Pony Huang, vice-president of corporate planning and strategy at the Taiwan Stock Exchange, sees this as a way to broaden the product range offered by local asset managers.

Speaking on a panel at Citi’s ETF conference in Hong Kong yesterday, she said Taiwanese investors put $4 billion into US ETFs, which equates to the same amount of capital as is in Taiwan’s ETF market.

To plug gaps in the local market, fund houses should add products to their range such as commodity and RQFII ETFs, argues Huang.

Discussions between Taiwan’s central bank and the People’s Bank of China are still in the early stages, she notes, and she could not give a timeframe for when Taiwanese financial institutions might receive RQFII quotas or suggest which firms might enrol in the RQFII programme.  

Huang estimated that the first RQFII batch would not be a large amount, but did not suggest a specific sum.

Yet challenges remain for launching RQFII ETFs in Taiwan. One is how offshore RMB will be cleared and settled. Another is that only subsidiaries of Chinese securities firms and fund managers that obtain a licence are eligible to apply for RQFII quotas. The two central banks will discuss how to tackle these problems, says Huang.

The China Securities Regulatory Commission reportedly plans to expand the RQFII programme by increasing the amount of RQFII quotas and allowing more financial institutions in Hong Kong to apply for them. As of September, RQFII quotas totalled Rmb39 billion ($6.2 billion), according to China's State Administration of Foreign Exchange.

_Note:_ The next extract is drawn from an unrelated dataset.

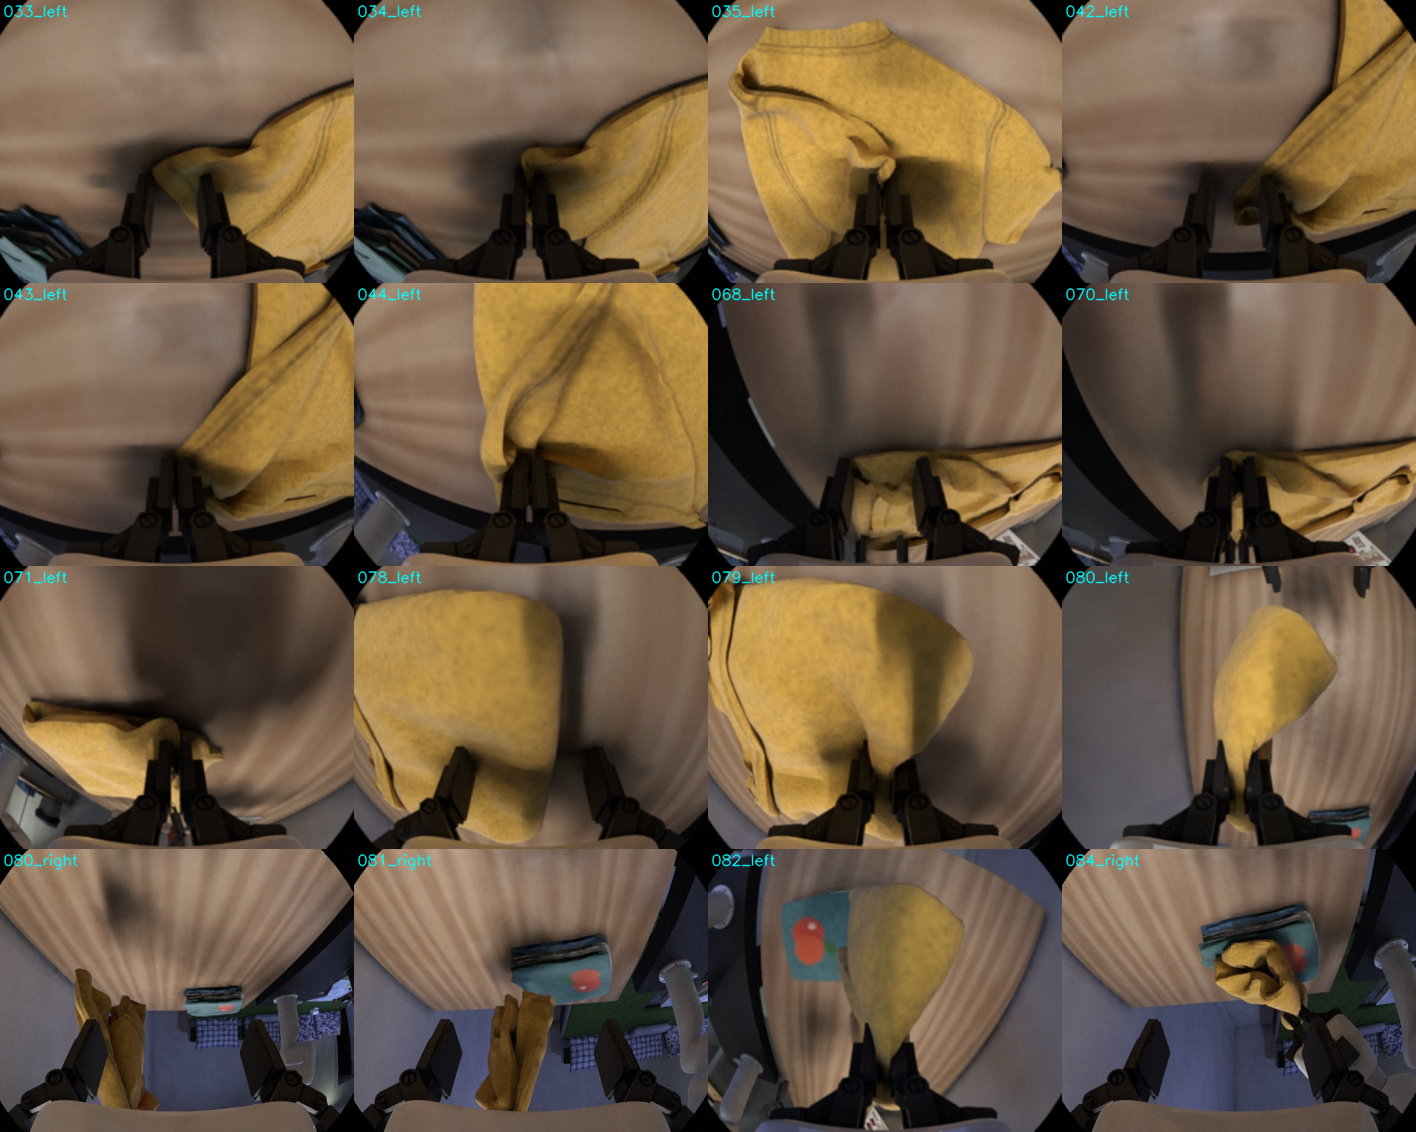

However, RQFII products may not be the best investment tools for attracting money from Chinese investors, some say.

Mainland investors looking to invest in Hong Kong, will not come to Hong Kong for RQFII or synthetic ETFs, argues another panellist David Quah, assistant vice-president in the cash market and trading division at Hong Kong Exchanges and Clearing.

Chinese investors are more interested in accessing the foreign market, he adds. ETFs offering, for example, S&P500 exposure are more attractive to mainland investors than A-share ETFs.